It was things like that, things she'd thought she wouldn't be able to change but had. It made it easier to be around the Doctor, knowing that she could save more than she couldn't.
There was also the fact that he was adamant she be included more. She couldn't even remember the last time she'd been on a jaunt away from the pair, despite the fact that this was when he was supposed to already be madly in love with Rose. Why wouldn't he want her to allow them to have some time together, just the two of them?
No, except, why would he? This might've been the Doctor that loved Rose Tyler more than anything, but this was also the Doctor that had lost more than anybody should. Accepting, fully and completely, that he was in love with Rose would be like playing with fire.
And, it was. Because it was the three of them until it wasn't.
Doomsday came. Things changed there as well, with Pete Tyler not coming in at the last second and catching her. She was surprised to find that she'd actually manually had to send Rose to Pete's World in order to save her life.
What was even more surprising was that, when all was said and done, after the Doctor had had the conversation that had ended with, "Rose Tyler-," it wasn't Donna Noble that was stood in the console room.
It was the woman that had replaced her in the Turn Left timeline.
For a long moment, Anna just stared at her. She just stared and stared and stared.
"Um. What?"
It hit her, then. Anna hadn't ended up in the timeline she was meant to be in. Somehow, she'd ended up in the Turn Left alternative once more.
"Oh, god."
She looked over at the Doctor and realized that she was about to have to let him die.
Her heart shattered into a thousand pieces at the thought, and the confusion splayed across his face wasn't just about the woman standing in the console room. No. Instead, it was also about the fact that Anna looked like someone had just killed the man she loved.
She didn't think about it. She couldn't. Instead, she teleported out.

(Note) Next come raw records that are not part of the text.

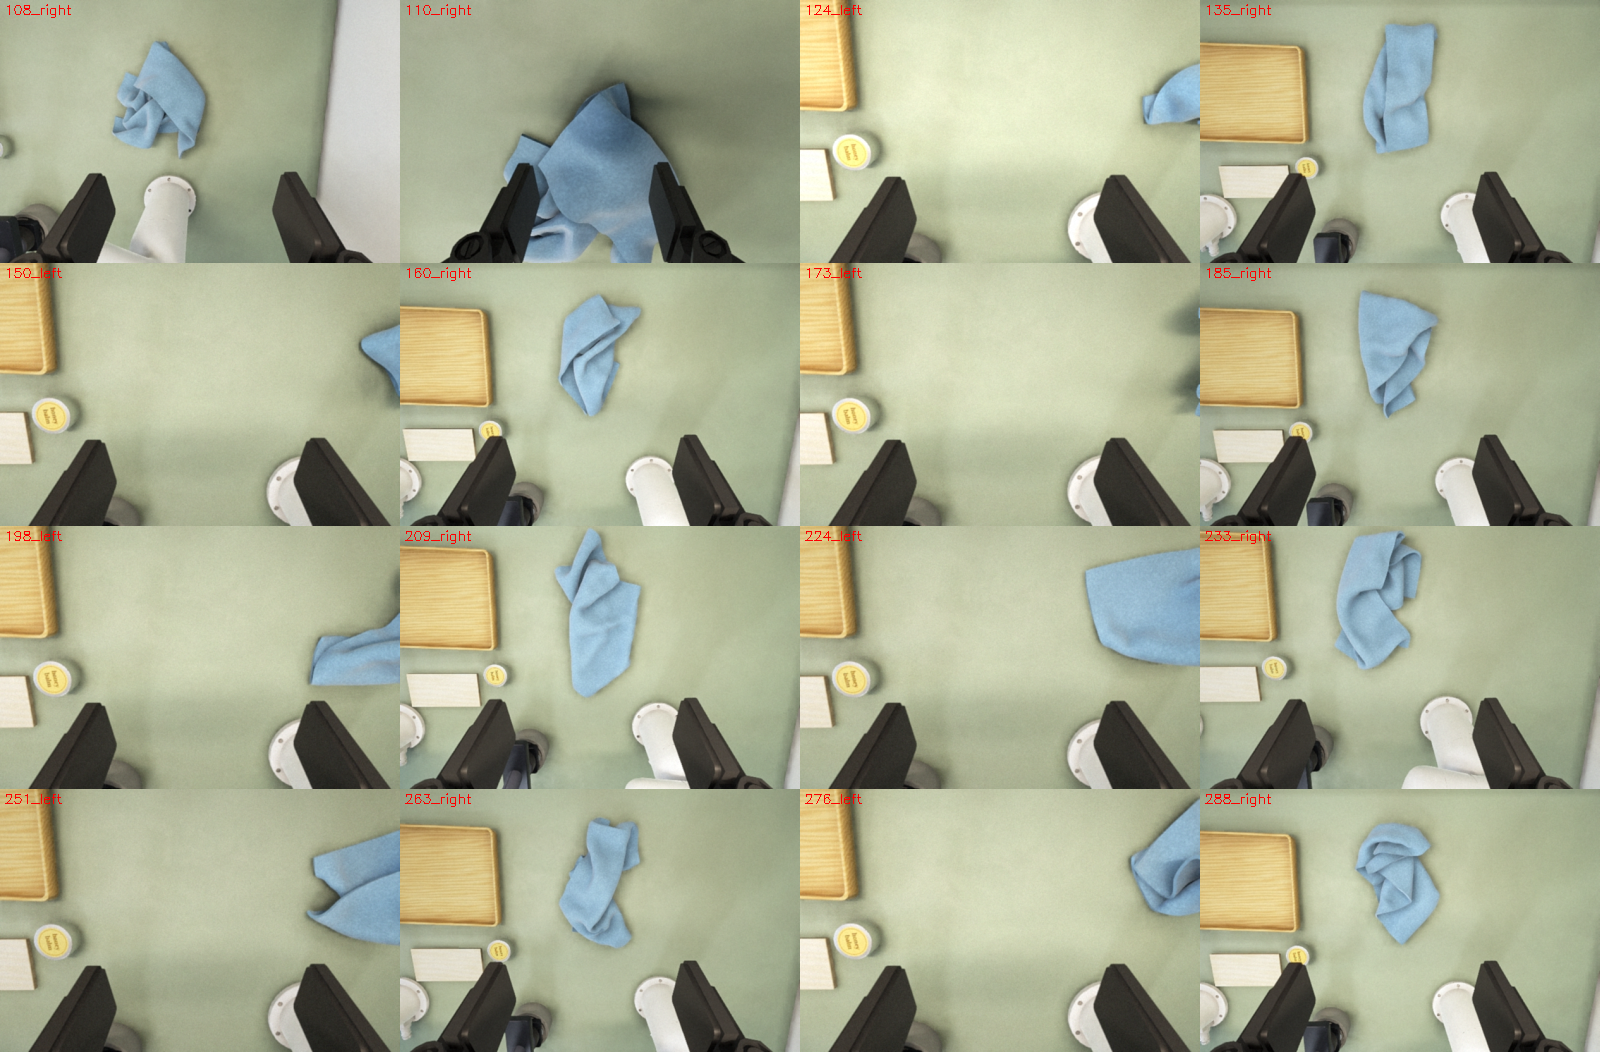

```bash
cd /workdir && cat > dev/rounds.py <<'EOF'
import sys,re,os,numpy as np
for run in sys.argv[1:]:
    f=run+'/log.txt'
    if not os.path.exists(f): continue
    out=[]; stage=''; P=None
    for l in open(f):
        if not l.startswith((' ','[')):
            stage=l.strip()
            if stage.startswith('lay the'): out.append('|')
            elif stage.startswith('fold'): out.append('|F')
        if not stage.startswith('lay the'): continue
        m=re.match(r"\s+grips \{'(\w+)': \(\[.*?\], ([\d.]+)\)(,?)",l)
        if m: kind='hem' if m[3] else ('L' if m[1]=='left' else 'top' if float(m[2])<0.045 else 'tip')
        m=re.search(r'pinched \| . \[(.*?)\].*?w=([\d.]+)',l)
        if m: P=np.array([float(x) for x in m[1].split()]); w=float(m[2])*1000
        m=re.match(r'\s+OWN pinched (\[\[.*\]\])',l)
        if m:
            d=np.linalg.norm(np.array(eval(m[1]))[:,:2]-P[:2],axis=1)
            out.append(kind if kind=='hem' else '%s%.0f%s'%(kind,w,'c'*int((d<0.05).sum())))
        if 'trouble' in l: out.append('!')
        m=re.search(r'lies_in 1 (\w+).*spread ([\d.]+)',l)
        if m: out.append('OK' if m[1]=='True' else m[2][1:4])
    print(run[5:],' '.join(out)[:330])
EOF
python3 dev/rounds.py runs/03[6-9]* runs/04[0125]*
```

She found herself once again standing on the Doctor's Tardis, grief oozing off the walls. There were a lot of questions that she had, about what had happened, why she'd ended up in the Turn Left timeline again when that wasn't supposed to happen. The fact that she'd had to let another Doctor die hurt worse than she'd accounted for, and she started to once again teleport off the Tardis, to give herself a minute, before she realized that wasn't happening.
"Oi!" a voice called from the other end of the hallway.
"Christ," she whispered, looking back at the Doctor, the one still wearing the War Doctor's clothing. "Hi, sorry," she said.
"Sorry?" he mocked her. "For what?"
"Teleporting here. Meant to get to a future you. My bad, I'll just-"
"Hold on, you think you can just punch a hole through my Tardis and you get to just run off and not hear a few choice words about it?"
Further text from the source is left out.